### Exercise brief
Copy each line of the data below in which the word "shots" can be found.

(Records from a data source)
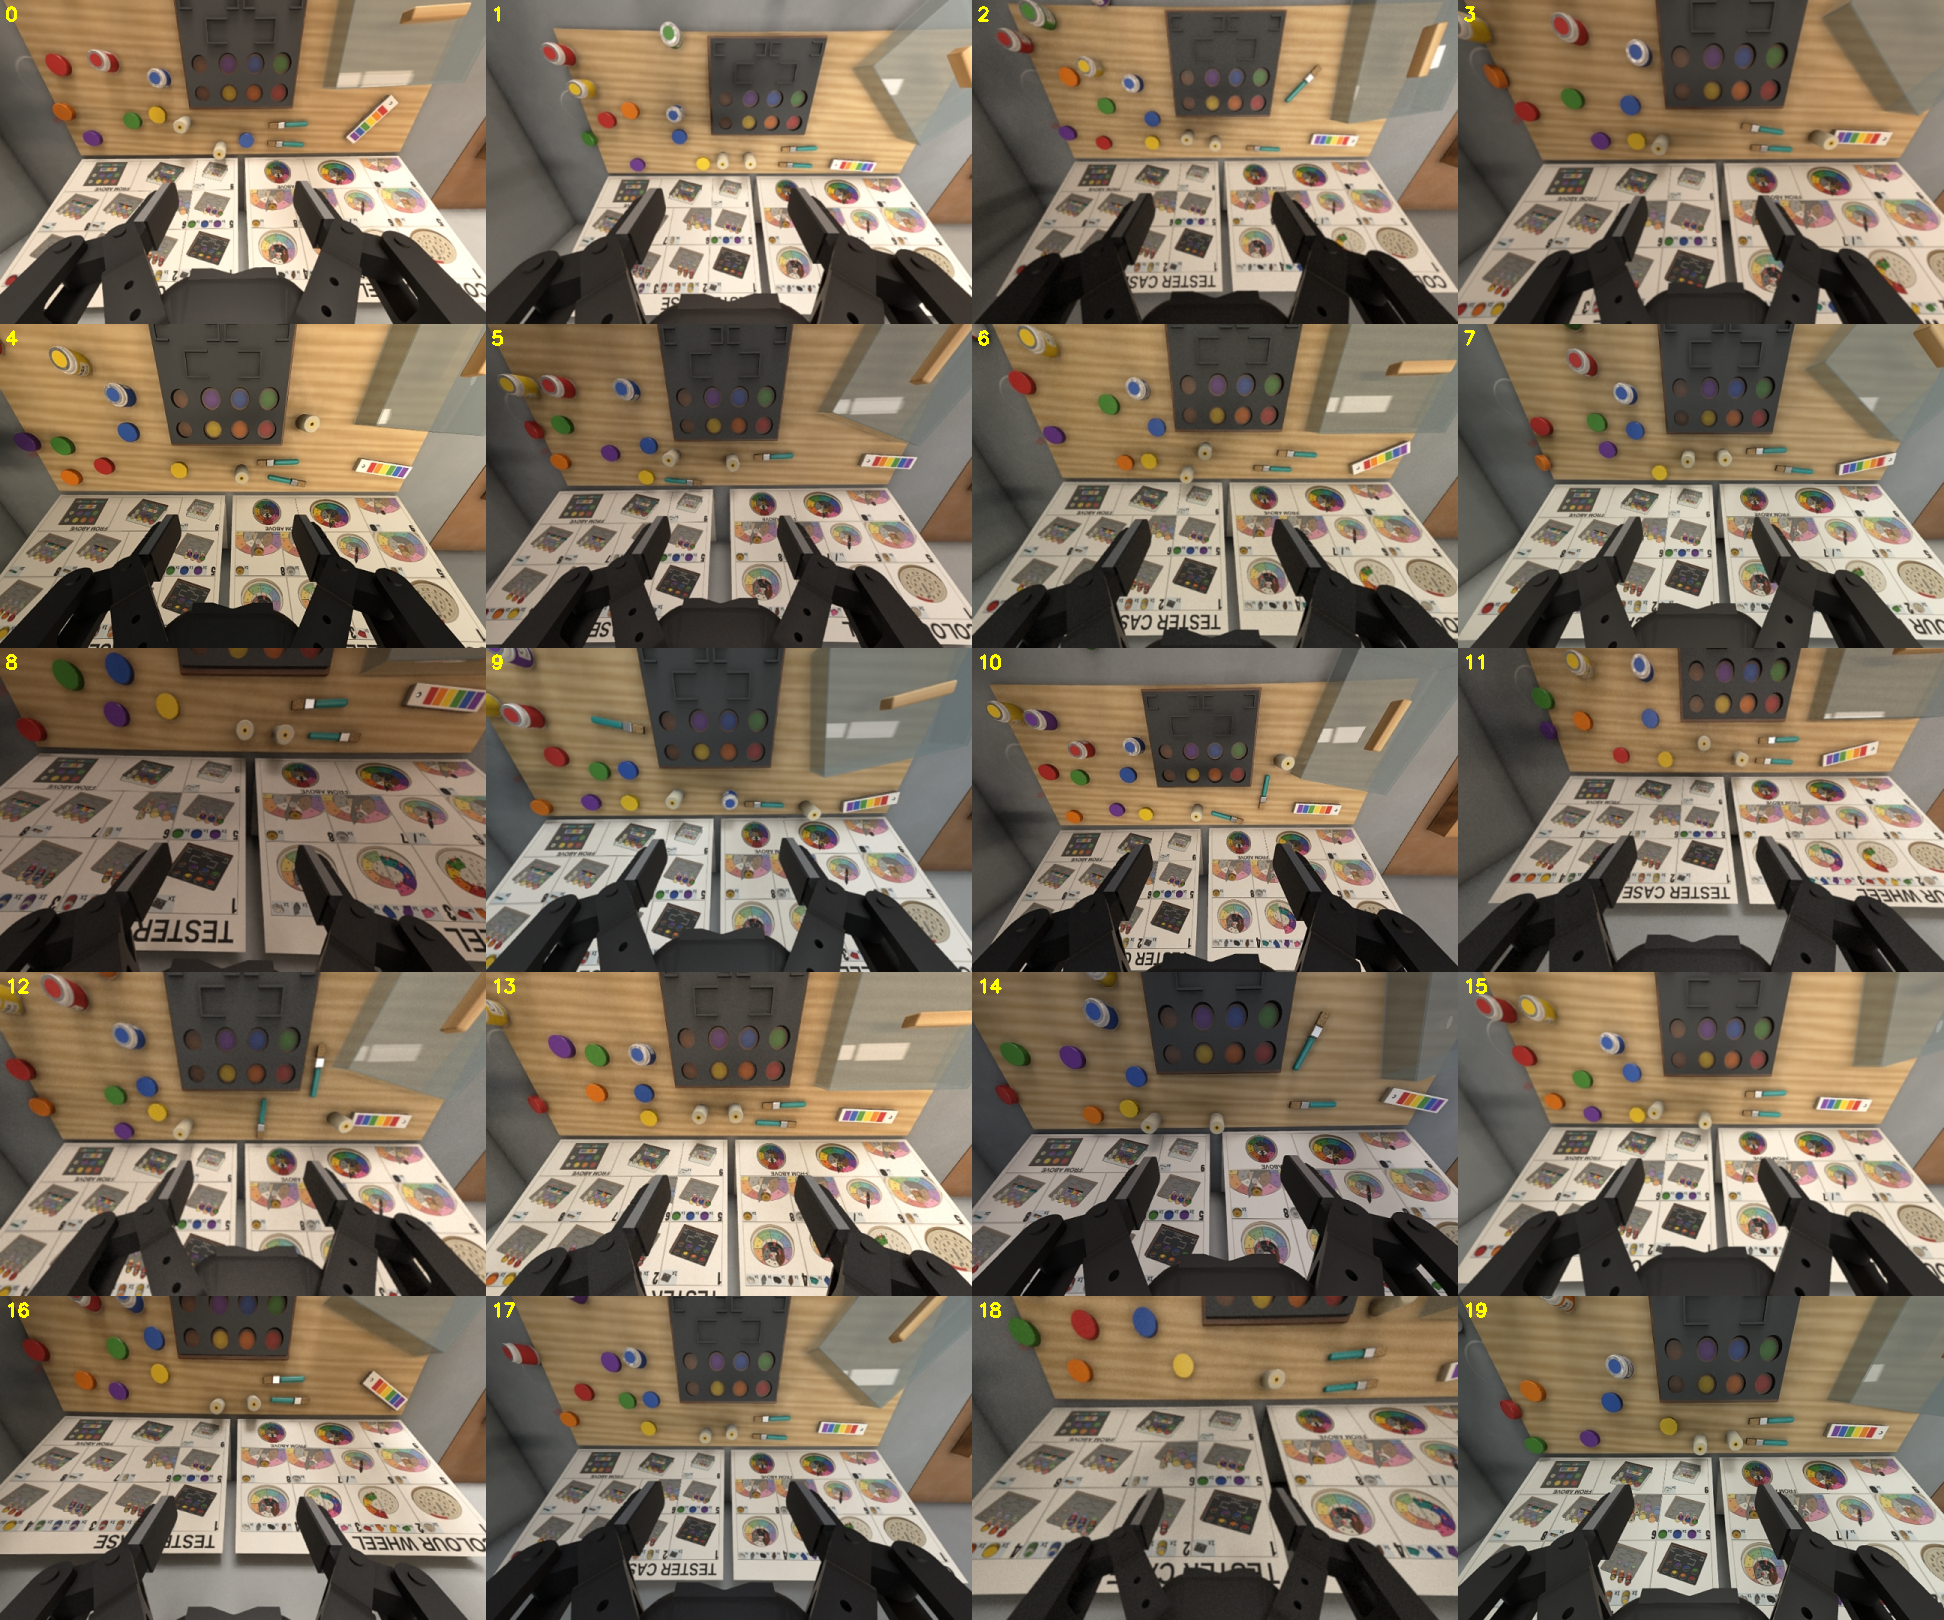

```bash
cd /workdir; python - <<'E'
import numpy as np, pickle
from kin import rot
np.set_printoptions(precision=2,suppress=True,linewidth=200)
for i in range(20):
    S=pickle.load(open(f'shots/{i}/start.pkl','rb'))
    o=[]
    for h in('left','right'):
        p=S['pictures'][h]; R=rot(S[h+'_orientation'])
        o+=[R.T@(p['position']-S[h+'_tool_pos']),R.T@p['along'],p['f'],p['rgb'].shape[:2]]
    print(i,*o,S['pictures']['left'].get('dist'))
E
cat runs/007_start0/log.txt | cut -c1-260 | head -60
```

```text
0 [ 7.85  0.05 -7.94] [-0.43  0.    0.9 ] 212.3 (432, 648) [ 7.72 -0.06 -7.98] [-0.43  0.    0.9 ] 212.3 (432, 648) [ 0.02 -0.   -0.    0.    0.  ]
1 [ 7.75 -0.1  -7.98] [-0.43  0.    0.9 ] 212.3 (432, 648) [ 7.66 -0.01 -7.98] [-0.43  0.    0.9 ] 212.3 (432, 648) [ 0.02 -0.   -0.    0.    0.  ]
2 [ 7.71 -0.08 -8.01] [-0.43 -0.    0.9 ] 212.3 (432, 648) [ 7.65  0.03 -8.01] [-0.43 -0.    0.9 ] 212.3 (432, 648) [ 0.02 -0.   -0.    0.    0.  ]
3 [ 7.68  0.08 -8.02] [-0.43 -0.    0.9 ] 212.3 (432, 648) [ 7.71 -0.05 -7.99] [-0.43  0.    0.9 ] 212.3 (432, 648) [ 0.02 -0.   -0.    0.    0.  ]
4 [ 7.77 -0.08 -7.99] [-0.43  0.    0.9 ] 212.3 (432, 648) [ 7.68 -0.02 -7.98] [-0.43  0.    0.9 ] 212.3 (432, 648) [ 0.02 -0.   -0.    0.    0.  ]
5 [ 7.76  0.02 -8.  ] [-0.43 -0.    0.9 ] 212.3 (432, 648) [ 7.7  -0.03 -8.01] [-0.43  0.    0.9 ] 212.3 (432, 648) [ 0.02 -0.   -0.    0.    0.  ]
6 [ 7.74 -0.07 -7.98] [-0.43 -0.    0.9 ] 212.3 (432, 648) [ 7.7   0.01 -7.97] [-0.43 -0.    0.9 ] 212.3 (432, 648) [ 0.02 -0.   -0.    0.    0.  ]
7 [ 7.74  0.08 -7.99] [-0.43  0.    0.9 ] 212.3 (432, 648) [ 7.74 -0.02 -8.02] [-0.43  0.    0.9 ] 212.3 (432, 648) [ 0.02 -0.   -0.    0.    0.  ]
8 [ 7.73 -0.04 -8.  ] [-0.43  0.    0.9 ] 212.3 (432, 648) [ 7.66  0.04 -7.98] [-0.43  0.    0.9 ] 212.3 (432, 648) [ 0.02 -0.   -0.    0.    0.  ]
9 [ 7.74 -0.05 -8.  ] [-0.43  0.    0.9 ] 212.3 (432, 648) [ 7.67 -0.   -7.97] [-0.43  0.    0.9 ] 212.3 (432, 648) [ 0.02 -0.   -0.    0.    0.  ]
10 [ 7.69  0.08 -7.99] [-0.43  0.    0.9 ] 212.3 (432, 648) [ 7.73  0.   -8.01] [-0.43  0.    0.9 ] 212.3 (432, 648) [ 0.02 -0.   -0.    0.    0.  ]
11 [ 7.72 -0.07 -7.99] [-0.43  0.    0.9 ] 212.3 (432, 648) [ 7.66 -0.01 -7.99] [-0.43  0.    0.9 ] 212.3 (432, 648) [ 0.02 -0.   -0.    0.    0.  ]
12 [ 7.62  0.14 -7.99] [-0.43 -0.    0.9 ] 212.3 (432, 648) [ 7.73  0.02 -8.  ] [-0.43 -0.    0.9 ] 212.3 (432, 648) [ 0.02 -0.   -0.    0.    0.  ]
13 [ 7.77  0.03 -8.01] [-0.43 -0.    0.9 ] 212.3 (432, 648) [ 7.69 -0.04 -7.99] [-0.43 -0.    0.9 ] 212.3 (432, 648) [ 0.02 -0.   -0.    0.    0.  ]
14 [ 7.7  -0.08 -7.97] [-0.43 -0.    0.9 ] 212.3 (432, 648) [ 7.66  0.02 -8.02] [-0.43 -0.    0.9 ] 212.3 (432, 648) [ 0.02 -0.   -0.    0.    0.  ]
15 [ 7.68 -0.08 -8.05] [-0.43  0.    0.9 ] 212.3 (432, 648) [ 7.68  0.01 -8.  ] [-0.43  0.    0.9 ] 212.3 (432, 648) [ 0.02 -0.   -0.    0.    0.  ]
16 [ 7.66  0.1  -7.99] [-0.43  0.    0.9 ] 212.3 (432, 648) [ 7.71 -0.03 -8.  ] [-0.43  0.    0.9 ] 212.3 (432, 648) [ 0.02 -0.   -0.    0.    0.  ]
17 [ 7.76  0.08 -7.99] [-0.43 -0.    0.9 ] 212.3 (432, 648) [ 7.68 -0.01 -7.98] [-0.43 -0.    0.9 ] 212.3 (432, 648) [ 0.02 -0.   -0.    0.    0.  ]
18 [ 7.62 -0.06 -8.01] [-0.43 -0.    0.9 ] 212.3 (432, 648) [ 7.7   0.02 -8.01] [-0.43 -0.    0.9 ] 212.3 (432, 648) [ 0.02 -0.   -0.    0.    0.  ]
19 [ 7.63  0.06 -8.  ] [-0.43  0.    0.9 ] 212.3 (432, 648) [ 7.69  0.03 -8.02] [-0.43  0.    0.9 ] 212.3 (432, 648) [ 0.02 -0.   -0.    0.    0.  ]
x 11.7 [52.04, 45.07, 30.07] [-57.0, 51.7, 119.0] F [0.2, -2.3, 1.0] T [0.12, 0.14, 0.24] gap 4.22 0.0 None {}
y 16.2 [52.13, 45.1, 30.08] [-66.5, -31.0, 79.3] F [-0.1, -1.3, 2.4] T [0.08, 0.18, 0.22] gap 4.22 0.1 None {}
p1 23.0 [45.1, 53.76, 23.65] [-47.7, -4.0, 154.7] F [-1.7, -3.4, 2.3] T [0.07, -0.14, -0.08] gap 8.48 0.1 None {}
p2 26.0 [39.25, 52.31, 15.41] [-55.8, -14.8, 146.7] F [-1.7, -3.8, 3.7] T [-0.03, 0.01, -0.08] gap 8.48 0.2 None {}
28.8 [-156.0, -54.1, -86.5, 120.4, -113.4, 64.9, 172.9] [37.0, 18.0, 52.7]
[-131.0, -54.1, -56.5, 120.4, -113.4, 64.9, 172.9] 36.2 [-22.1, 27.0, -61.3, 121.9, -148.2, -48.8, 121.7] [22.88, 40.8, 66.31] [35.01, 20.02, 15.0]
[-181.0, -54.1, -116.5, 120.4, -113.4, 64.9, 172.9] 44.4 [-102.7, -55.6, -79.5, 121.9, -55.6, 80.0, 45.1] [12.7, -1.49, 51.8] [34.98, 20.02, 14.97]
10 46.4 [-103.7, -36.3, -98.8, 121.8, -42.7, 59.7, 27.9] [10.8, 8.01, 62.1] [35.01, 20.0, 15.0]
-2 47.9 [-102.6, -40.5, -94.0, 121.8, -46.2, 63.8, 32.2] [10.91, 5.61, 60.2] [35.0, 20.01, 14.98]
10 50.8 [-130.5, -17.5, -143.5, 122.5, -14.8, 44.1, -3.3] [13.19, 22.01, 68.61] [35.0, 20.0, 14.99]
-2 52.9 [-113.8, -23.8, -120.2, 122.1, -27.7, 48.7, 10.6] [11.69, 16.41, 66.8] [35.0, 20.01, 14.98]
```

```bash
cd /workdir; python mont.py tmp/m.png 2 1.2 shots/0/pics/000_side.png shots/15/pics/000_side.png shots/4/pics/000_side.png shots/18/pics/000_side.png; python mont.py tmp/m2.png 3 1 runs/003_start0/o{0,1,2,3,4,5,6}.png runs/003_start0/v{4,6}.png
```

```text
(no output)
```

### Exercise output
    S=pickle.load(open(f'shots/{i}/start.pkl','rb'))
cd /workdir; python mont.py tmp/m.png 2 1.2 shots/0/pics/000_side.png shots/15/pics/000_side.png shots/4/pics/000_side.png shots/18/pics/000_side.png; python mont.py tmp/m2.png 3 1 runs/003_start0/o{0,1,2,3,4,5,6}.png runs/003_start0/v{4,6}.png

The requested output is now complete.